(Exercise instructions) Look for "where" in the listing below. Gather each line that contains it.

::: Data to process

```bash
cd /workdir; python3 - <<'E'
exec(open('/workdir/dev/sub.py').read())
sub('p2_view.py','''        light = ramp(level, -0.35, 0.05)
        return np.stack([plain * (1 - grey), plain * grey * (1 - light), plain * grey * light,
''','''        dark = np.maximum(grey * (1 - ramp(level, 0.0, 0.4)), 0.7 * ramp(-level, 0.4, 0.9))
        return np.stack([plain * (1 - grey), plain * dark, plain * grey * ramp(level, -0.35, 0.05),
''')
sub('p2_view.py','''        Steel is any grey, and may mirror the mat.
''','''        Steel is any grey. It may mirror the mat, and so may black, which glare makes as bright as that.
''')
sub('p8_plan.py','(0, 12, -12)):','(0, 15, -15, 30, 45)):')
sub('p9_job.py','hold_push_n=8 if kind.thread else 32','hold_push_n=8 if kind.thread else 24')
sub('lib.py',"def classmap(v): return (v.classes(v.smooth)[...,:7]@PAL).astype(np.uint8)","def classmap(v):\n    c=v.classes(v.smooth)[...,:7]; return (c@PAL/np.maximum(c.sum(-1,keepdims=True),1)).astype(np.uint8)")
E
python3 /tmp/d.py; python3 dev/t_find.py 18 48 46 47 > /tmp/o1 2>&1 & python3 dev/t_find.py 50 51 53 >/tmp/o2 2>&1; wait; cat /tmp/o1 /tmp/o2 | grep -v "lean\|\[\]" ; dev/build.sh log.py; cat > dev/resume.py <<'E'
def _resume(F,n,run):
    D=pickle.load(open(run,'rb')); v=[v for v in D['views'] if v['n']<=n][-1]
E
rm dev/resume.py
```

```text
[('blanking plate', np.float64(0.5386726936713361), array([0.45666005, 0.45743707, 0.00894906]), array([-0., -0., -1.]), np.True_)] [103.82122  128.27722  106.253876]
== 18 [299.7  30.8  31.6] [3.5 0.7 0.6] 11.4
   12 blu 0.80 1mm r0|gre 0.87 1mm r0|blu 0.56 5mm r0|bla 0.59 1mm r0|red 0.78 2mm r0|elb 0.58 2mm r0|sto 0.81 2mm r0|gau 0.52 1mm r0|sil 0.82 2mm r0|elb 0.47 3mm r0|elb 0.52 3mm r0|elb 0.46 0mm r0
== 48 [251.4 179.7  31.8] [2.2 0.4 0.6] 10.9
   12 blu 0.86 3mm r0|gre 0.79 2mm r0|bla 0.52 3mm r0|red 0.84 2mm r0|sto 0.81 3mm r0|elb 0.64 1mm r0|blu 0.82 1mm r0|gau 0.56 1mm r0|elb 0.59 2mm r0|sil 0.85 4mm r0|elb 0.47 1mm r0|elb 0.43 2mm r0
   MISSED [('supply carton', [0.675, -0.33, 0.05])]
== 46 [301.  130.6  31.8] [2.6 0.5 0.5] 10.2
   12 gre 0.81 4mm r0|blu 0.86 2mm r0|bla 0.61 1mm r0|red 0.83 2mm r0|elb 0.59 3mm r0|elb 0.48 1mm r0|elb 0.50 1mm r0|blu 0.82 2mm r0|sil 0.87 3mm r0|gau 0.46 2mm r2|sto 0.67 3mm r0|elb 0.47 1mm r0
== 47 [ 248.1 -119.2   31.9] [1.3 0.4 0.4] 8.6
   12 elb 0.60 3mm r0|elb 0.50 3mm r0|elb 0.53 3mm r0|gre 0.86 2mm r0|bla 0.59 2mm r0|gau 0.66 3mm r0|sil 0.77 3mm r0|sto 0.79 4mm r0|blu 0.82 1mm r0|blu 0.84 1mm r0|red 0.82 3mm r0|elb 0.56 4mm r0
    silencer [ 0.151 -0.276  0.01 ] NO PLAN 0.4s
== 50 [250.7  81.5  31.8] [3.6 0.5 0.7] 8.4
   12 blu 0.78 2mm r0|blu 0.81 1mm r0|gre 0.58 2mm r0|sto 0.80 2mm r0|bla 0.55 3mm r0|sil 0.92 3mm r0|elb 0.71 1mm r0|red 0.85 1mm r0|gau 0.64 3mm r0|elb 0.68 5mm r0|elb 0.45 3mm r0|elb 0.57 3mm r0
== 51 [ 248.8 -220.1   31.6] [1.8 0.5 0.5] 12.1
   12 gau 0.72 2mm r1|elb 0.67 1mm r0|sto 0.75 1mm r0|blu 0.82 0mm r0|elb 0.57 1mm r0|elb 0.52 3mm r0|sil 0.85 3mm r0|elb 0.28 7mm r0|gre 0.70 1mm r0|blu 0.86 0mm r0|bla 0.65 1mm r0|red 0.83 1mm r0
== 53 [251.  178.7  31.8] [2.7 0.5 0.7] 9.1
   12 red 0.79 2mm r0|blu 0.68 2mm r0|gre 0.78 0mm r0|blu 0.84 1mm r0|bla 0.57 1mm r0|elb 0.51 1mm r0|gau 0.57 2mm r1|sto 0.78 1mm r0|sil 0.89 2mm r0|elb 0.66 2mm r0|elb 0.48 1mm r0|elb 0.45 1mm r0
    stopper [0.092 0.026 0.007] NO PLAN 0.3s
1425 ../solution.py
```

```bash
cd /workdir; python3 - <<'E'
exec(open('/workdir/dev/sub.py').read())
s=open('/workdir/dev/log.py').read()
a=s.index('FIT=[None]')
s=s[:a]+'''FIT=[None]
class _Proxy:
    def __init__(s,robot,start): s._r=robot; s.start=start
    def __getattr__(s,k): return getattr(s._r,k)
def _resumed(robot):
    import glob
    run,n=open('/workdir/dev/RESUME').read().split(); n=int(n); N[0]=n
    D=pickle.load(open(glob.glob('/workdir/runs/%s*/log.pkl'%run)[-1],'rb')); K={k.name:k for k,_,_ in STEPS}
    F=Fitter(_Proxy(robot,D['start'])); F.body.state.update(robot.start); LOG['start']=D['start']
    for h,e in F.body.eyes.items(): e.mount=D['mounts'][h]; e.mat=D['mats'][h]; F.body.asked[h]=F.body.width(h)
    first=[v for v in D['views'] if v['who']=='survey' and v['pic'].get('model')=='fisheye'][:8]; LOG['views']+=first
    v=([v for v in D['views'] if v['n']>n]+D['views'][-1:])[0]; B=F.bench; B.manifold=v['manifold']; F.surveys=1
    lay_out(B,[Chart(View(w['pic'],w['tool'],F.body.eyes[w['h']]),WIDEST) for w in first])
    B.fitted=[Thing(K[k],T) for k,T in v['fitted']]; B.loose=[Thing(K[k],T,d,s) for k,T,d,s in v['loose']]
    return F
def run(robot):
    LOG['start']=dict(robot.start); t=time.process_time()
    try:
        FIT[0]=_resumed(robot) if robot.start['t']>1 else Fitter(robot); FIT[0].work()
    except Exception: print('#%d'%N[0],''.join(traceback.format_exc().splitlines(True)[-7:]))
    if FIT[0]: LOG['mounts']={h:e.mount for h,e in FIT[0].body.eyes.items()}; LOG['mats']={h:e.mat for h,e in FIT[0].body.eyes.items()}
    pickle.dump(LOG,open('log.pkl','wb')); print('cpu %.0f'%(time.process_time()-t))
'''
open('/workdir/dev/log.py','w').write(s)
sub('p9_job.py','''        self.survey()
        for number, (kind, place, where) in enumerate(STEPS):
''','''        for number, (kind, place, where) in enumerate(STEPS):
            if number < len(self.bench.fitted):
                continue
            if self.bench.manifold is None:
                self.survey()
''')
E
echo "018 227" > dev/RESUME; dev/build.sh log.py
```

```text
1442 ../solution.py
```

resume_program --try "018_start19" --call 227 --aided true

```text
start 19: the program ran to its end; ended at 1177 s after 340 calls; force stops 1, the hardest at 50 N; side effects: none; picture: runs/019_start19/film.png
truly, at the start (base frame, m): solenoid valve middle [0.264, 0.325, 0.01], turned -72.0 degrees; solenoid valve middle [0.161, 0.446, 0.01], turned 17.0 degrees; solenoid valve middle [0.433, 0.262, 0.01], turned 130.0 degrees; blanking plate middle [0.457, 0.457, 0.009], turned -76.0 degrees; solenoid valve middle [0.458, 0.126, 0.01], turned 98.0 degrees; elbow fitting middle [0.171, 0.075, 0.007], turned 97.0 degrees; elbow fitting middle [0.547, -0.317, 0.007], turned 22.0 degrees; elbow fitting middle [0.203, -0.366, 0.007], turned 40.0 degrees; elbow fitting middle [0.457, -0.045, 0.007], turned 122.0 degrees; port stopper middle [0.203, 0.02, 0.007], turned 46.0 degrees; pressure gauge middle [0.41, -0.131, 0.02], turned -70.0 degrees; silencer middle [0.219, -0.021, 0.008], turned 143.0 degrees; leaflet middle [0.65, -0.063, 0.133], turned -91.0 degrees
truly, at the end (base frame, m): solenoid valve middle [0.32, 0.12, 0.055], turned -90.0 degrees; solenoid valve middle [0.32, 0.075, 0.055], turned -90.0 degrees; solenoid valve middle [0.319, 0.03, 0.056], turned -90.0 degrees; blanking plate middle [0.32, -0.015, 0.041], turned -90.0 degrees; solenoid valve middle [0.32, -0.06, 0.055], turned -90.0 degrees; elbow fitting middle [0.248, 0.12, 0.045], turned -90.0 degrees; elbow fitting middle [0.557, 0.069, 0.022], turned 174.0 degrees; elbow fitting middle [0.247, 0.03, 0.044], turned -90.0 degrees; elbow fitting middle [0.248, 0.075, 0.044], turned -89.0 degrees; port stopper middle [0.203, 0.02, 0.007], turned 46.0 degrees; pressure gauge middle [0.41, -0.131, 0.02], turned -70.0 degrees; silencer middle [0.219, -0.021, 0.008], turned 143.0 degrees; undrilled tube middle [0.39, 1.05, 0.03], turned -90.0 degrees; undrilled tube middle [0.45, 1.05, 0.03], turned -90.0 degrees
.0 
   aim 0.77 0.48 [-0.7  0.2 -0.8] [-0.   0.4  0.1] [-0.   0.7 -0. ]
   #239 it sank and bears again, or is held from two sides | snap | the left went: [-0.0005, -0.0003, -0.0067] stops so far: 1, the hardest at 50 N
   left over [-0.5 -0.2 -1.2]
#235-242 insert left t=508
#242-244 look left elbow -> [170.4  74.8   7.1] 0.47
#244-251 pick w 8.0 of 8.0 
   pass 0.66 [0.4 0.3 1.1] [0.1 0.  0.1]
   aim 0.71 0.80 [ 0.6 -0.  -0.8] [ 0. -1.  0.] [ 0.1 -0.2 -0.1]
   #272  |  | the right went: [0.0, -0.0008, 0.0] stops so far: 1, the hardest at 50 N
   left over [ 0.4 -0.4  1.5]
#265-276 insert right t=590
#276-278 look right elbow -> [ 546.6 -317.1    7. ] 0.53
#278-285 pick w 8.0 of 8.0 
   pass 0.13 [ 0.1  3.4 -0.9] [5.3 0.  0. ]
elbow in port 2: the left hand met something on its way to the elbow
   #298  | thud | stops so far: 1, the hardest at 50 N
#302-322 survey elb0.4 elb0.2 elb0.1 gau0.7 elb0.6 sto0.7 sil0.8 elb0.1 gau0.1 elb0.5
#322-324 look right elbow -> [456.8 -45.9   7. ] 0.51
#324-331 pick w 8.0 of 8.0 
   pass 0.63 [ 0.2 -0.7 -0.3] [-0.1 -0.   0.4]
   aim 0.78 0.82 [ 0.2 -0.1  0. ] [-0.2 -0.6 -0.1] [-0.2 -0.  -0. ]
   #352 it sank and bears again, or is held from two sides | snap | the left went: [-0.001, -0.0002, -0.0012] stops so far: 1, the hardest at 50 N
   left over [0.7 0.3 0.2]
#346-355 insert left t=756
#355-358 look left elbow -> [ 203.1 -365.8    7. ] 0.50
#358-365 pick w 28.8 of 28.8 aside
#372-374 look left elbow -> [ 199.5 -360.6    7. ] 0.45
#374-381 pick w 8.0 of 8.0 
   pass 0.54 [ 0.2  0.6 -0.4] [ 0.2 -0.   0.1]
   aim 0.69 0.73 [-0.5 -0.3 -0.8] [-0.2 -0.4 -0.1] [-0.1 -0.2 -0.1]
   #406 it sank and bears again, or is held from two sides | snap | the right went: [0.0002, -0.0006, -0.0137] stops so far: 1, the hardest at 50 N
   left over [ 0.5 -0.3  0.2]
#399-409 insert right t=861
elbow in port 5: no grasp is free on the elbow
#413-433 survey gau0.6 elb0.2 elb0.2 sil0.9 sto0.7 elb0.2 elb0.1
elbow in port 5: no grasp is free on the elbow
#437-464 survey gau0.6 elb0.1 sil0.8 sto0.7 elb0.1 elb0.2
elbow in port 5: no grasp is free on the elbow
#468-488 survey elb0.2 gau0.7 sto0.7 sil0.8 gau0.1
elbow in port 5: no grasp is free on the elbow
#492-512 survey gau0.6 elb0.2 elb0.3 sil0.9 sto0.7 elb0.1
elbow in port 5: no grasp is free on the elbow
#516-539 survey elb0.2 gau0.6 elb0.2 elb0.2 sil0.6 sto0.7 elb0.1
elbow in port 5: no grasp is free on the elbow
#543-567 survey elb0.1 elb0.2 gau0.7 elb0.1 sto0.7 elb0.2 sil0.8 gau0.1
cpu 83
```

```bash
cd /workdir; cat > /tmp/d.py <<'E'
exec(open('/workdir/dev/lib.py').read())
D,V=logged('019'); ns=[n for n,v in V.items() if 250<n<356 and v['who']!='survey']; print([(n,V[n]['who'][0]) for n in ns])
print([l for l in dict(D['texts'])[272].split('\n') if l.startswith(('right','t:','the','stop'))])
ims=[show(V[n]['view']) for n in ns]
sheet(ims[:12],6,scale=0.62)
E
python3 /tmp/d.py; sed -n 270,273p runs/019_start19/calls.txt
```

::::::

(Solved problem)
        for number, (kind, place, where) in enumerate(STEPS):
''','''        for number, (kind, place, where) in enumerate(STEPS):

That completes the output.